Aujourd'hui retirée du monde du travail, l'adepte de Scrabble se définit néanmoins comme une «bénévole à temps plein». Engagée pour la paix au sein de l'organisme Pax Christi, un mouvement de prière né en Europe à la fin de la Seconde Guerre mondiale et qui intervient dans les situations de conflit, Gisèle Turcot fait aussi de l'accompagnement en spiritualité ignacienne. «Chaque congrégation développe une spiritualité, une façon particulière de prier, de réfléchir, de voir le monde. C'est ce qui nous guide dans les choix qu'on fait.»
Un Devoir de communauté
Dans la maison où Gisèle Turcot vit avec quatre autres religieuses de sa congrégation, Le Devoir continue d'être la principale source d'information. L'attachement au journal se devine d'ailleurs dans le petit salon de lecture: on y voit bien roulé l'Agenda de la semaine, une petite pile des éditions précédentes du Devoir attend sur un bureau la séance de «découpage» — pour la revue de presse de soeur Thérèse —, tandis que sur une table basse est posé le journal du jour, que se partagent les cinq dames.
Car Le Devoir est ici un «outil de lecture quotidien»... et communautaire. Pendant que l'une parcourt les actualités, l'autre s'empare du cahier B pour faire un brin de lecture dans le métro. Quant au cahier Livres du samedi, il est «traversé d'un bout à l'autre» par la plupart des religieuses, qui se signalent au passage les incontournables. «C'est un plus dans notre communication. Ça nous fait une base commune pour analyser une situation, raconte Gisèle Turcot, aussitôt appuyée par ses consoeurs. À tous les repas, on se parle de ce qu'il y a dans les journaux. Ça alimente constamment les conversations.»
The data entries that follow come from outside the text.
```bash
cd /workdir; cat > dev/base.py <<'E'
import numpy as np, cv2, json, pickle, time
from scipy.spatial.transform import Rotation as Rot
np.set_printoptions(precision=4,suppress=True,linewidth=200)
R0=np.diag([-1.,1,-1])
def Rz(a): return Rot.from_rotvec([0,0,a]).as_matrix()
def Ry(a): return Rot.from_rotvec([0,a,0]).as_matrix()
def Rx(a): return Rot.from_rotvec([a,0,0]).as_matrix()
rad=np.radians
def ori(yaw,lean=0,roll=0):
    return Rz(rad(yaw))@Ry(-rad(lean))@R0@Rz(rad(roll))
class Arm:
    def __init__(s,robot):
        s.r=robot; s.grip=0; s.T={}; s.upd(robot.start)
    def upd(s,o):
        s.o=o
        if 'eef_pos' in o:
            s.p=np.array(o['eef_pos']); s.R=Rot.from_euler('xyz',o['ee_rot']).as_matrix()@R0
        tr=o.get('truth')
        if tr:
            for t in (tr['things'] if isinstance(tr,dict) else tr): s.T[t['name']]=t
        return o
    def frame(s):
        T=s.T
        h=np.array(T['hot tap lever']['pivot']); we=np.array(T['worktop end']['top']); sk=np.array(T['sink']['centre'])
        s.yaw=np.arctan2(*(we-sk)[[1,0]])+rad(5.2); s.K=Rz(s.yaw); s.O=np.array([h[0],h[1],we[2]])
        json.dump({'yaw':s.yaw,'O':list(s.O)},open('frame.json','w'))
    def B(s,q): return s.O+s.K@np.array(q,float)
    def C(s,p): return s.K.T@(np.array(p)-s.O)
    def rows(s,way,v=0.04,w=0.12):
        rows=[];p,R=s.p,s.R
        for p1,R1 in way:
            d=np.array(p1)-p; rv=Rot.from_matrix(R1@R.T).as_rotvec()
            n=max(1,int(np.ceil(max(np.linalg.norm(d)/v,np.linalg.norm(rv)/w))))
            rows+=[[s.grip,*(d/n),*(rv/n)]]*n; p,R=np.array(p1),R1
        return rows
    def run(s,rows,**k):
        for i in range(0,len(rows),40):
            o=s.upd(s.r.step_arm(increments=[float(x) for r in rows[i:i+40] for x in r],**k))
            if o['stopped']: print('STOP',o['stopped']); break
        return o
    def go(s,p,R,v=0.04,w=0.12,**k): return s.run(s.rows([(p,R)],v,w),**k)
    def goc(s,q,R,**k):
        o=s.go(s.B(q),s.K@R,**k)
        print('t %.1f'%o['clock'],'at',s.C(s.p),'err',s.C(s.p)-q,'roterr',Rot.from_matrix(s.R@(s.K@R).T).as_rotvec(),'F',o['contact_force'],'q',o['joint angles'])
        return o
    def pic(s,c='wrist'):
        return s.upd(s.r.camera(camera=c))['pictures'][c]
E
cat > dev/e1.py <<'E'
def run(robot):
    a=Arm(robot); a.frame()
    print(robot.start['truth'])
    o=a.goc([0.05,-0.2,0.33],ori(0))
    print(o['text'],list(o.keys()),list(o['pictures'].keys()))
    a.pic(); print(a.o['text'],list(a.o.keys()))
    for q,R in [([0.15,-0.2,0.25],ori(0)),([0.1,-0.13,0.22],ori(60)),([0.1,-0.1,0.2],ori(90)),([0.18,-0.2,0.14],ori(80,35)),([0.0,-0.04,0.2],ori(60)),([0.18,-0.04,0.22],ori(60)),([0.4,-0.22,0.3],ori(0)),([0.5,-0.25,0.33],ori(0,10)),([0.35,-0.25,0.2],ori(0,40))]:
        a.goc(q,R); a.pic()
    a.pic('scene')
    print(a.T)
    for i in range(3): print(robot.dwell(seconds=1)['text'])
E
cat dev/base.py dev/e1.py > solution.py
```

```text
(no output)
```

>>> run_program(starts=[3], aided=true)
Sensible à tous les articles traitant de guerre et d'armement, parcourant autant les dossiers d'éducation que les chroniques religieuses de Jean-Claude Leclerc, soeur Turcot apprécie du Devoir ses idées claires. L'«appel à tous» de Josée Boileau critiquant le traitement de l'information sous le gouvernement Harper, en juin dernier, l'a d'ailleurs marquée. «C'est très important qu'on entende cette voix-là dans Le Devoir et qu'on fasse notre part, après, comme citoyens.»
Celle qui s'informe aussi sur Internet et ne manque jamais le bulletin de 23h à TV5 — «pour compléter, savoir où sont les points chauds» — qualifie Le Devoir de «référence» et apprécie la diversité des opinions. «On a besoin, dans un milieu comme le Québec, d'une pensée critique et de l'espace que fait Le Devoir aux idées, aux lecteurs, estime soeur Turcot. Mais en même temps, il y a une ligne éditoriale, et ça, c'est précieux. On sait où on loge quand on lit Le Devoir.»